Rilevando, quanto ai limiti di concepibilità della fiducia, che essa, se evocata, comunque implica sempre – pena la sua irrilevanza e la sua inconsistenza – una misura di apprezzamento e di scelta di dati ed elementi nell’assolvimento, ‘disinteressato’, del compito affidato, in ragione delle ritenute risorse e capacità valutative e attuative del fiduciario: ciò che poi costituisce il nucleo del discorso. Altrimenti e diversamente, si tratterebbe di un lineare e puro atto esecutivo, di contenuto predeterminato e prefissato. La fiducia s’inscrive, invece, in una logica di ragionevoli e significative integrazioni.

Del resto, non sempre le disposizioni si risolvono in una funzione direttamente attributiva o definita, potendo esse implicare, strumentalmente, lo svolgimento di un programma di attuazione di un’obbligazione o dell’espletamento di un onere imposto ed è proprio in tale contesto che vengono ad emergere i poteri appositi attribuiti al fiduciario, nel senso di un percorso che potrebbe essere anche selettivo.

I limiti e i controlli previsti per l’attività del fiduciario possono manifestarsi, cautelativamente, oltre che attraverso la definizione adeguata del compito affidato, mediante l’imposizione di autorizzazioni, consensi, pareri e la designazione anche di figure di garanti.

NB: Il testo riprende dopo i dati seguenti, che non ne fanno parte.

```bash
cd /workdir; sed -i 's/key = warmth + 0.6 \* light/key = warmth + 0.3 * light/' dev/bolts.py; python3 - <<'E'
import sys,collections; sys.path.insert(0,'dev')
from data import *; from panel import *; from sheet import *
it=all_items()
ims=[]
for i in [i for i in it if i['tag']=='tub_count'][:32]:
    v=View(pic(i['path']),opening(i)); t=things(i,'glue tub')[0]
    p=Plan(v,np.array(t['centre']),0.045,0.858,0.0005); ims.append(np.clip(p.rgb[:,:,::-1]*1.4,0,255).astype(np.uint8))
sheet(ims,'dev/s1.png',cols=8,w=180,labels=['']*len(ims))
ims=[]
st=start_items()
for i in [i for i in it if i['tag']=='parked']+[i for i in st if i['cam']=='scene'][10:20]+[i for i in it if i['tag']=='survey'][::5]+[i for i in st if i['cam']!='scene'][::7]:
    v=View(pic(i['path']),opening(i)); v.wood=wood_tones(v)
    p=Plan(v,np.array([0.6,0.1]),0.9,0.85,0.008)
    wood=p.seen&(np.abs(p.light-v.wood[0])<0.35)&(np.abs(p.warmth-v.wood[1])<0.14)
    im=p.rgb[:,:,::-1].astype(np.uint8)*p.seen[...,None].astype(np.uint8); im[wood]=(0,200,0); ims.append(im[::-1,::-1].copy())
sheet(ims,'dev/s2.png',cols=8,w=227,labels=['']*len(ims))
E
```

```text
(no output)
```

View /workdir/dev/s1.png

Quanto al contenuto delle disposizioni fiduciarie, può trattarsi di disposizioni di vario tenore, tese, nell’individuazione ‘affidata’ di dati oggettivi o soggettivi, al raggiungimento dell’obiettivo prefissato dal testatore, in termini di singoli atti o di una più estesa attività adeguata alla specificità e complessità del caso concreto. Coerentemente si tratta di prefigurare con puntualità le modalità di esercizio della discrezionalità attribuita dal testatore al fine di evitare conflitti, inconvenienti attuativi ed arbìtri. In ogni caso, se la discrezionalità risulta già orientata dall’obiettivo fissato dal testatore traendo da esso il suo limite intrinseco, non investe l’an dell’atto finalizzato, ma il suo iter e la sua conformazione.

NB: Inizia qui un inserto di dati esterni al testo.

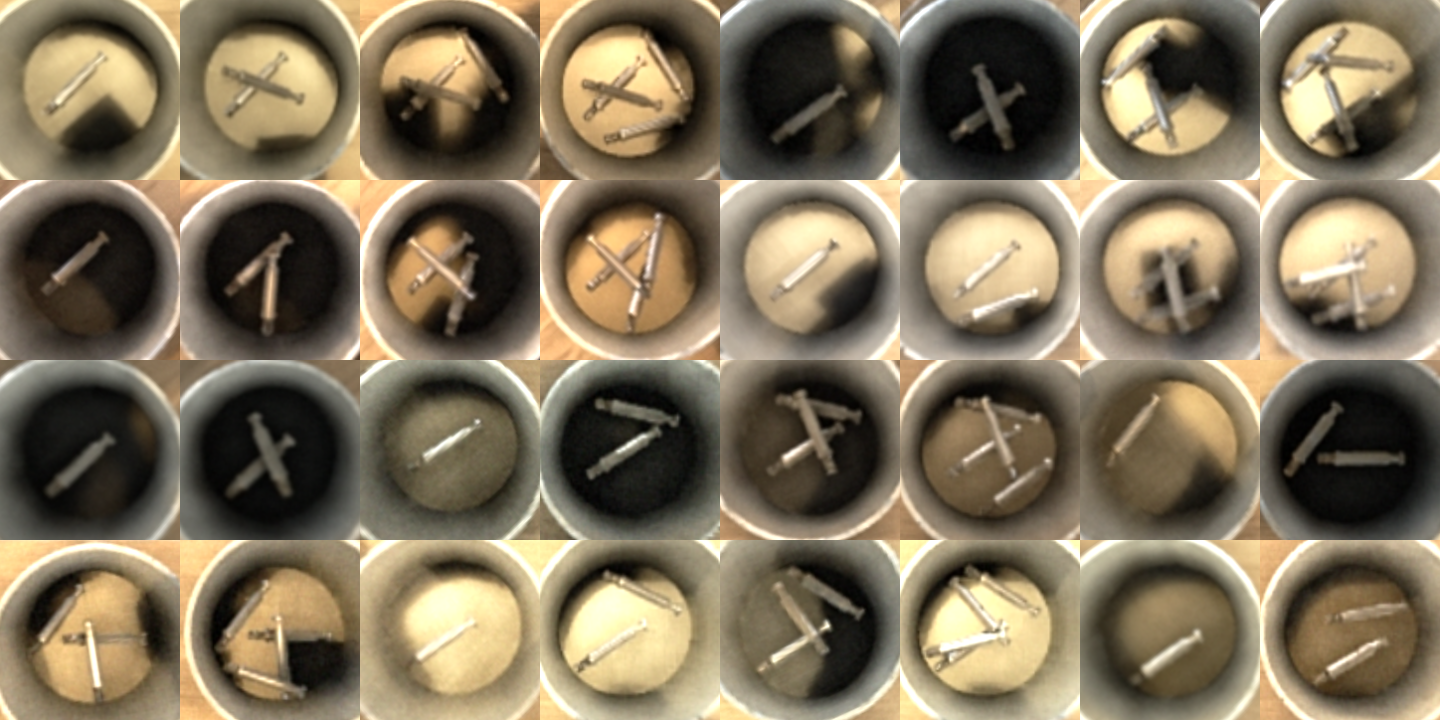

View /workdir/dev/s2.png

Nella prospettiva delineata, superando la visuale tradizionale della ‘fattispecie’, si contribuisce indubbiamente alla valorizzazione dell’autonomia dispositiva del testatore, e quindi, in modo apprezzabile, al raccordo del diritto successorio con il diritto delle obbligazioni e dei vincoli gestori, e direi con il diritto civile tout court, risultando arricchito il contenuto stesso delle determinazioni del testatore, anche in senso dinamico e ragionevolmente duttile. Tutto ciò, più in generale, nell’auspicato processo di revisione, per altro verso, dei limiti derivanti dal divieto degli accordi e dei patti successori e dell’attuale configurazione della ‘legittima’.

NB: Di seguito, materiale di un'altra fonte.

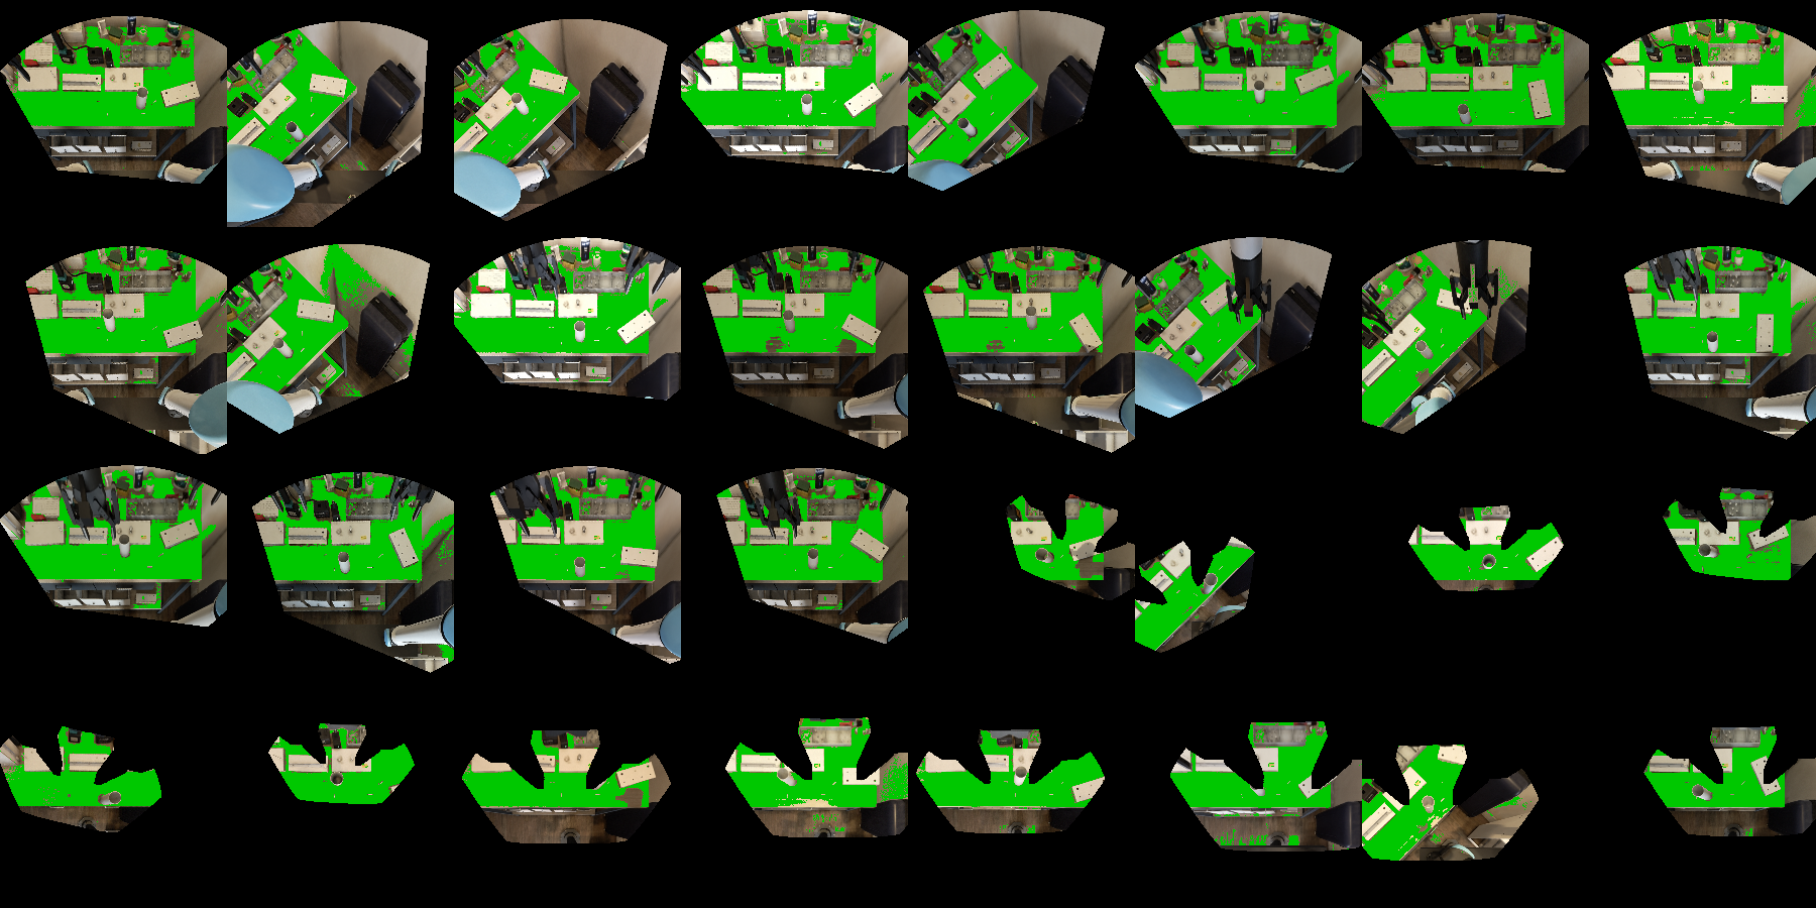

Non sono dunque da scoraggiare, nel timore di una potenziale invalidità, le disposizioni che attribuiscano poteri di scelta al fiduciario, in un determinato ambito, trattandosi di una risorsa che consente al testatore di realizzare obiettivi ed interessi che egli ritenga meglio perseguibili giovandosi del dinamico congegno fiduciario, aggiornato nella sua interpretazione.

In sostanza, al tradizionale interrogativo se determinate scelte affidate a terzi possano violare il principio di personalità del testamento, – inteso questo, com’è noto, non sempre correttamente, quale limite o ragione di preclusione dell’attribuzione a terzi di determinazioni dispositive intrinsecamente spettanti al testatore – può rispondersi che non sembra discendere dal sistema un impedimento generalizzato, trattandosi di preservare, essenzialmente, un principio di attuazione della volontà del de cuius, ma non escludendosi che il testatore possa talvolta soddisfare meglio una sua esigenza, ricorrendo alla competenza e all’affidabilità (seppur non alla mera discrezionalità) dell’onerato per l'espletamento di un determinato proposito, nelle circostanze del caso concreto, fra ‘autonomia’ e ‘vincolo’ finalistico.

In conclusione, l’interprete è chiamato, anche in questo settore, a ripensare categorie ed assunti nell’evoluzione delle esigenze che si manifestano e degli strumenti più idonei a soddisfarle, fra i quali, ora, il congegno dell’affidamento fiduciario si segnala per le sue non anguste potenzialità innovative e dinamiche, da contestualizzare, ovviamente, come sempre, nella concretezza e specificità degli interessi da perseguire.